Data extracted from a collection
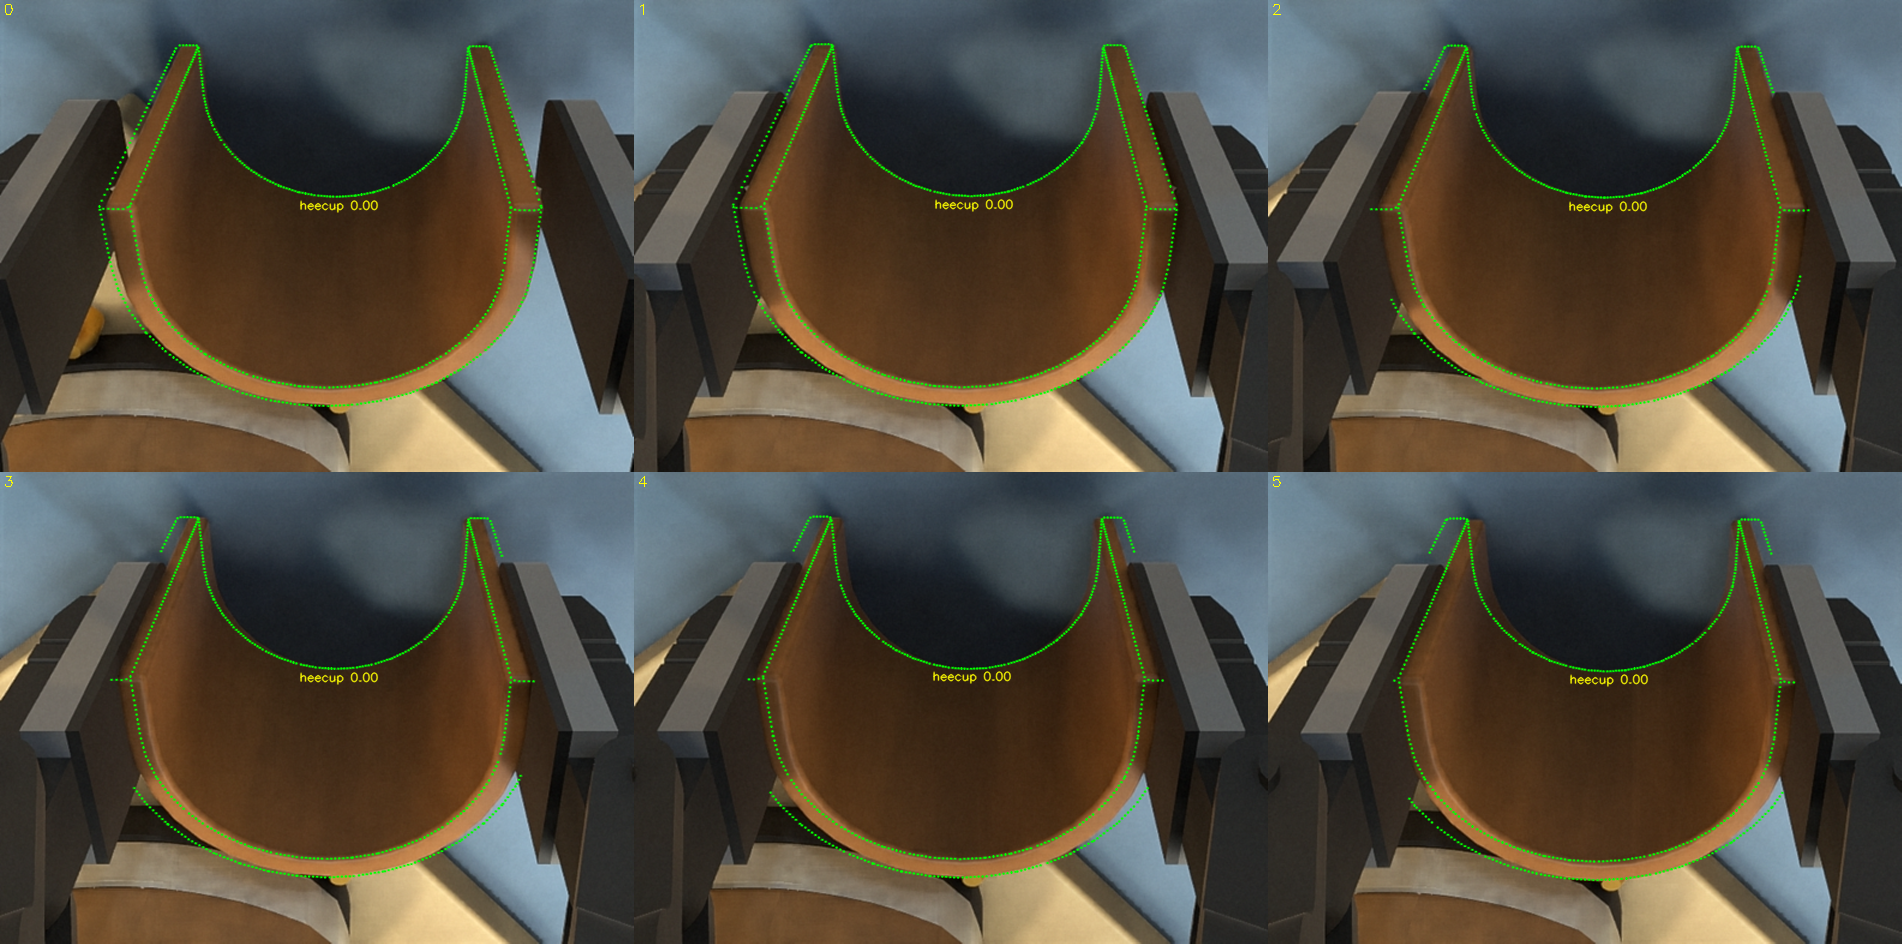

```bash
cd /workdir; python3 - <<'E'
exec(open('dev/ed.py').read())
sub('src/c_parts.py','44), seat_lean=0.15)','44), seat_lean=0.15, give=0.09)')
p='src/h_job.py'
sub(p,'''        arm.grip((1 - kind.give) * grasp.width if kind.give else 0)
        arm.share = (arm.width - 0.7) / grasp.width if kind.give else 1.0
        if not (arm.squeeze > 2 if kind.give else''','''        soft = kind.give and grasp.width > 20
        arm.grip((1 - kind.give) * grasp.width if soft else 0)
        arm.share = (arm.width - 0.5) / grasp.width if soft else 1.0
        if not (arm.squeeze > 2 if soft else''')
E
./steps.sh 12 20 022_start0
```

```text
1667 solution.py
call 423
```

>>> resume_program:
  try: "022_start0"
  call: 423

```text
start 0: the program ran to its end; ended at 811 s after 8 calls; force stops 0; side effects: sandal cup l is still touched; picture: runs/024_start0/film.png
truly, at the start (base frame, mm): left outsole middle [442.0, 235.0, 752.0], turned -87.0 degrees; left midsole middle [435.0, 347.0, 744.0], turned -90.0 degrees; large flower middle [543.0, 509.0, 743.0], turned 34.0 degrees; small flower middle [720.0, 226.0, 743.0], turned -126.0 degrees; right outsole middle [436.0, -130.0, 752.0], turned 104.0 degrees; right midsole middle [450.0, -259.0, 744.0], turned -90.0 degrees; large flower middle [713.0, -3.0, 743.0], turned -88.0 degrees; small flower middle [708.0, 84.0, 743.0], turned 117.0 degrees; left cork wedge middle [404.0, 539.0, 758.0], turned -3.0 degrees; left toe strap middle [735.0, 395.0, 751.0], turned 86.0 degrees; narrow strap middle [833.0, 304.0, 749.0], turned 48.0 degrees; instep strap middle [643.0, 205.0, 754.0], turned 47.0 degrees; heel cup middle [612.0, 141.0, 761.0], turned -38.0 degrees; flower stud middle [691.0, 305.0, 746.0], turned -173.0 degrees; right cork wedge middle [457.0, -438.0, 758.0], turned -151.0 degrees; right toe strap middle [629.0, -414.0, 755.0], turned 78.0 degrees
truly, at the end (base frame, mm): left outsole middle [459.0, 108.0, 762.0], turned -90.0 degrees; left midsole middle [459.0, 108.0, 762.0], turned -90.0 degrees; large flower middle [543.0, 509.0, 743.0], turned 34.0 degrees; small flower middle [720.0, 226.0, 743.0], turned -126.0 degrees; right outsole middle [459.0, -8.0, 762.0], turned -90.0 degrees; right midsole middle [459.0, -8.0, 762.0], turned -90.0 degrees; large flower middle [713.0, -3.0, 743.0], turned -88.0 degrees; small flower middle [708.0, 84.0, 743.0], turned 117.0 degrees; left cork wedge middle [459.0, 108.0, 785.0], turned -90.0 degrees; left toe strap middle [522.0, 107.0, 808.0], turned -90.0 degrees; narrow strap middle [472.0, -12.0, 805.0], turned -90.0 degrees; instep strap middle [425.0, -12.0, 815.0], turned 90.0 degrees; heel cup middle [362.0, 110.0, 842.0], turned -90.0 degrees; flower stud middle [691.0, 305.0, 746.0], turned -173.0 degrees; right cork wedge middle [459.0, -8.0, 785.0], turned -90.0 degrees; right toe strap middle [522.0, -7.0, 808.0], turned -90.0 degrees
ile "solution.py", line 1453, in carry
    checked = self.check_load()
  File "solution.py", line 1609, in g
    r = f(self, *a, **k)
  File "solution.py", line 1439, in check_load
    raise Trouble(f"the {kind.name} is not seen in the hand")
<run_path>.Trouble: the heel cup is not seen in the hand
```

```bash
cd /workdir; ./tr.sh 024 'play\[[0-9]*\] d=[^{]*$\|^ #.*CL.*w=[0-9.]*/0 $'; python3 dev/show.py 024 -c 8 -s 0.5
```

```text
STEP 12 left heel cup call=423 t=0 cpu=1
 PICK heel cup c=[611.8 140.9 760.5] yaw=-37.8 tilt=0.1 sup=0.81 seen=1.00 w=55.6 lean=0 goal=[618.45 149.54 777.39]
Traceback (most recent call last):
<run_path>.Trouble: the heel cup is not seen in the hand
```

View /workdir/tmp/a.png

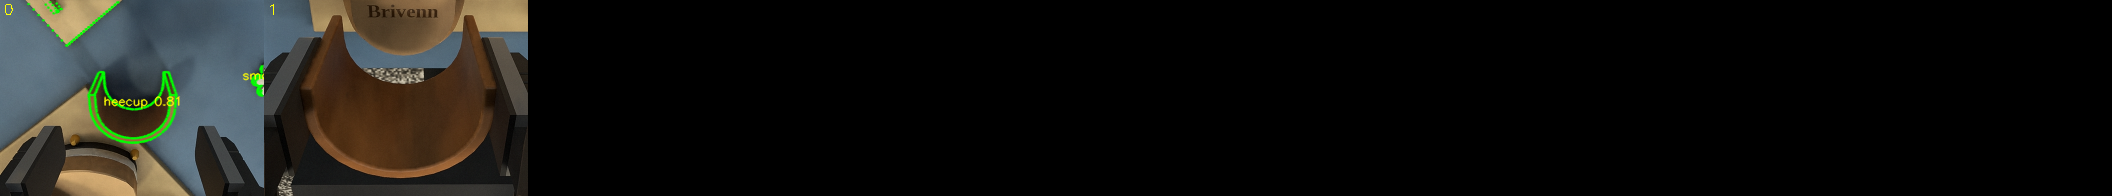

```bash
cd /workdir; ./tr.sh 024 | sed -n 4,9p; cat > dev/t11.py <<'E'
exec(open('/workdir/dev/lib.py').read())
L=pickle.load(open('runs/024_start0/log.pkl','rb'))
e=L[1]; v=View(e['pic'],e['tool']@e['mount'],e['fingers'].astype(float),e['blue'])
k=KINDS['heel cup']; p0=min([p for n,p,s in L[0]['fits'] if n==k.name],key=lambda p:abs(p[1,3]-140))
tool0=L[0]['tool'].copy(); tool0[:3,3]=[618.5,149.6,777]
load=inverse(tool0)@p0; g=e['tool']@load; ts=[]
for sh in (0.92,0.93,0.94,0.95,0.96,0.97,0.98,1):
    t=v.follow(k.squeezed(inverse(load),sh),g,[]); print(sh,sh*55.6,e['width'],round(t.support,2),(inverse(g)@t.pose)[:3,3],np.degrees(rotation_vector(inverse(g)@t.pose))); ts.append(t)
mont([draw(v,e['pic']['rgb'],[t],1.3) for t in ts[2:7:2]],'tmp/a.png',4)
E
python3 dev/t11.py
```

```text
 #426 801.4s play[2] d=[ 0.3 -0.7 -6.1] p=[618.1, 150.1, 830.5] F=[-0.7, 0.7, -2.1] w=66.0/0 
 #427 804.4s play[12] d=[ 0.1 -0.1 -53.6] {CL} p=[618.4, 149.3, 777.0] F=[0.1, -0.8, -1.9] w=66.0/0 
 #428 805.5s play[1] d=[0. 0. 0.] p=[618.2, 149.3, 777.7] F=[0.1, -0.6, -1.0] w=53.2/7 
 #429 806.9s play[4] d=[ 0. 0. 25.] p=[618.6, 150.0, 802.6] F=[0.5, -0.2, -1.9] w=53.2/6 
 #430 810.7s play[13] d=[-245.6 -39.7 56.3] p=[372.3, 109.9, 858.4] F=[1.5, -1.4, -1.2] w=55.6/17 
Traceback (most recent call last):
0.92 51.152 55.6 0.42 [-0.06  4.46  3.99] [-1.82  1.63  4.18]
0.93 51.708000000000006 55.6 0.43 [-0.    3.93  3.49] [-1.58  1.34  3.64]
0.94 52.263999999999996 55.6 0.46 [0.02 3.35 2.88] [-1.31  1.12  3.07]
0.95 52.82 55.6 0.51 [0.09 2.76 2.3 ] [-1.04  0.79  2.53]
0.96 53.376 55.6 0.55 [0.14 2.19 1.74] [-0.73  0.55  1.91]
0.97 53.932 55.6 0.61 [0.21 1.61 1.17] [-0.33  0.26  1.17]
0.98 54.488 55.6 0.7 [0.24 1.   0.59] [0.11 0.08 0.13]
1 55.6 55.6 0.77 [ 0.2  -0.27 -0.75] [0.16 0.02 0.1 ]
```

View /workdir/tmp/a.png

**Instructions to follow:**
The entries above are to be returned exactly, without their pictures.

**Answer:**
```bash
cd /workdir; python3 - <<'E'
exec(open('dev/ed.py').read())
sub('src/c_parts.py','44), seat_lean=0.15)','44), seat_lean=0.15, give=0.09)')
p='src/h_job.py'
sub(p,'''        arm.grip((1 - kind.give) * grasp.width if kind.give else 0)
        arm.share = (arm.width - 0.7) / grasp.width if kind.give else 1.0
        if not (arm.squeeze > 2 if kind.give else''','''        soft = kind.give and grasp.width > 20
        arm.grip((1 - kind.give) * grasp.width if soft else 0)
        arm.share = (arm.width - 0.5) / grasp.width if soft else 1.0
        if not (arm.squeeze > 2 if soft else''')
E
./steps.sh 12 20 022_start0
```

```text
1667 solution.py
call 423
```

>>> resume_program:
  try: "022_start0"
  call: 423

```text
start 0: the program ran to its end; ended at 811 s after 8 calls; force stops 0; side effects: sandal cup l is still touched; picture: runs/024_start0/film.png
truly, at the start (base frame, mm): left outsole middle [442.0, 235.0, 752.0], turned -87.0 degrees; left midsole middle [435.0, 347.0, 744.0], turned -90.0 degrees; large flower middle [543.0, 509.0, 743.0], turned 34.0 degrees; small flower middle [720.0, 226.0, 743.0], turned -126.0 degrees; right outsole middle [436.0, -130.0, 752.0], turned 104.0 degrees; right midsole middle [450.0, -259.0, 744.0], turned -90.0 degrees; large flower middle [713.0, -3.0, 743.0], turned -88.0 degrees; small flower middle [708.0, 84.0, 743.0], turned 117.0 degrees; left cork wedge middle [404.0, 539.0, 758.0], turned -3.0 degrees; left toe strap middle [735.0, 395.0, 751.0], turned 86.0 degrees; narrow strap middle [833.0, 304.0, 749.0], turned 48.0 degrees; instep strap middle [643.0, 205.0, 754.0], turned 47.0 degrees; heel cup middle [612.0, 141.0, 761.0], turned -38.0 degrees; flower stud middle [691.0, 305.0, 746.0], turned -173.0 degrees; right cork wedge middle [457.0, -438.0, 758.0], turned -151.0 degrees; right toe strap middle [629.0, -414.0, 755.0], turned 78.0 degrees
truly, at the end (base frame, mm): left outsole middle [459.0, 108.0, 762.0], turned -90.0 degrees; left midsole middle [459.0, 108.0, 762.0], turned -90.0 degrees; large flower middle [543.0, 509.0, 743.0], turned 34.0 degrees; small flower middle [720.0, 226.0, 743.0], turned -126.0 degrees; right outsole middle [459.0, -8.0, 762.0], turned -90.0 degrees; right midsole middle [459.0, -8.0, 762.0], turned -90.0 degrees; large flower middle [713.0, -3.0, 743.0], turned -88.0 degrees; small flower middle [708.0, 84.0, 743.0], turned 117.0 degrees; left cork wedge middle [459.0, 108.0, 785.0], turned -90.0 degrees; left toe strap middle [522.0, 107.0, 808.0], turned -90.0 degrees; narrow strap middle [472.0, -12.0, 805.0], turned -90.0 degrees; instep strap middle [425.0, -12.0, 815.0], turned 90.0 degrees; heel cup middle [362.0, 110.0, 842.0], turned -90.0 degrees; flower stud middle [691.0, 305.0, 746.0], turned -173.0 degrees; right cork wedge middle [459.0, -8.0, 785.0], turned -90.0 degrees; right toe strap middle [522.0, -7.0, 808.0], turned -90.0 degrees
ile "solution.py", line 1453, in carry
    checked = self.check_load()
  File "solution.py", line 1609, in g
    r = f(self, *a, **k)
  File "solution.py", line 1439, in check_load
    raise Trouble(f"the {kind.name} is not seen in the hand")
<run_path>.Trouble: the heel cup is not seen in the hand
```

```bash
cd /workdir; ./tr.sh 024 'play\[[0-9]*\] d=[^{]*$\|^ #.*CL.*w=[0-9.]*/0 $'; python3 dev/show.py 024 -c 8 -s 0.5
```

```text
STEP 12 left heel cup call=423 t=0 cpu=1
 PICK heel cup c=[611.8 140.9 760.5] yaw=-37.8 tilt=0.1 sup=0.81 seen=1.00 w=55.6 lean=0 goal=[618.45 149.54 777.39]
Traceback (most recent call last):
<run_path>.Trouble: the heel cup is not seen in the hand
```

View /workdir/tmp/a.png


```bash
cd /workdir; ./tr.sh 024 | sed -n 4,9p; cat > dev/t11.py <<'E'
exec(open('/workdir/dev/lib.py').read())
L=pickle.load(open('runs/024_start0/log.pkl','rb'))
e=L[1]; v=View(e['pic'],e['tool']@e['mount'],e['fingers'].astype(float),e['blue'])
k=KINDS['heel cup']; p0=min([p for n,p,s in L[0]['fits'] if n==k.name],key=lambda p:abs(p[1,3]-140))
tool0=L[0]['tool'].copy(); tool0[:3,3]=[618.5,149.6,777]
load=inverse(tool0)@p0; g=e['tool']@load; ts=[]
for sh in (0.92,0.93,0.94,0.95,0.96,0.97,0.98,1):
    t=v.follow(k.squeezed(inverse(load),sh),g,[]); print(sh,sh*55.6,e['width'],round(t.support,2),(inverse(g)@t.pose)[:3,3],np.degrees(rotation_vector(inverse(g)@t.pose))); ts.append(t)
mont([draw(v,e['pic']['rgb'],[t],1.3) for t in ts[2:7:2]],'tmp/a.png',4)
E
python3 dev/t11.py
```

```text
 #426 801.4s play[2] d=[ 0.3 -0.7 -6.1] p=[618.1, 150.1, 830.5] F=[-0.7, 0.7, -2.1] w=66.0/0 
 #427 804.4s play[12] d=[ 0.1 -0.1 -53.6] {CL} p=[618.4, 149.3, 777.0] F=[0.1, -0.8, -1.9] w=66.0/0 
 #428 805.5s play[1] d=[0. 0. 0.] p=[618.2, 149.3, 777.7] F=[0.1, -0.6, -1.0] w=53.2/7 
 #429 806.9s play[4] d=[ 0. 0. 25.] p=[618.6, 150.0, 802.6] F=[0.5, -0.2, -1.9] w=53.2/6 
 #430 810.7s play[13] d=[-245.6 -39.7 56.3] p=[372.3, 109.9, 858.4] F=[1.5, -1.4, -1.2] w=55.6/17 
Traceback (most recent call last):
0.92 51.152 55.6 0.42 [-0.06  4.46  3.99] [-1.82  1.63  4.18]
0.93 51.708000000000006 55.6 0.43 [-0.    3.93  3.49] [-1.58  1.34  3.64]
0.94 52.263999999999996 55.6 0.46 [0.02 3.35 2.88] [-1.31  1.12  3.07]
0.95 52.82 55.6 0.51 [0.09 2.76 2.3 ] [-1.04  0.79  2.53]
0.96 53.376 55.6 0.55 [0.14 2.19 1.74] [-0.73  0.55  1.91]
0.97 53.932 55.6 0.61 [0.21 1.61 1.17] [-0.33  0.26  1.17]
0.98 54.488 55.6 0.7 [0.24 1.   0.59] [0.11 0.08 0.13]
1 55.6 55.6 0.77 [ 0.2  -0.27 -0.75] [0.16 0.02 0.1 ]
```

View /workdir/tmp/a.png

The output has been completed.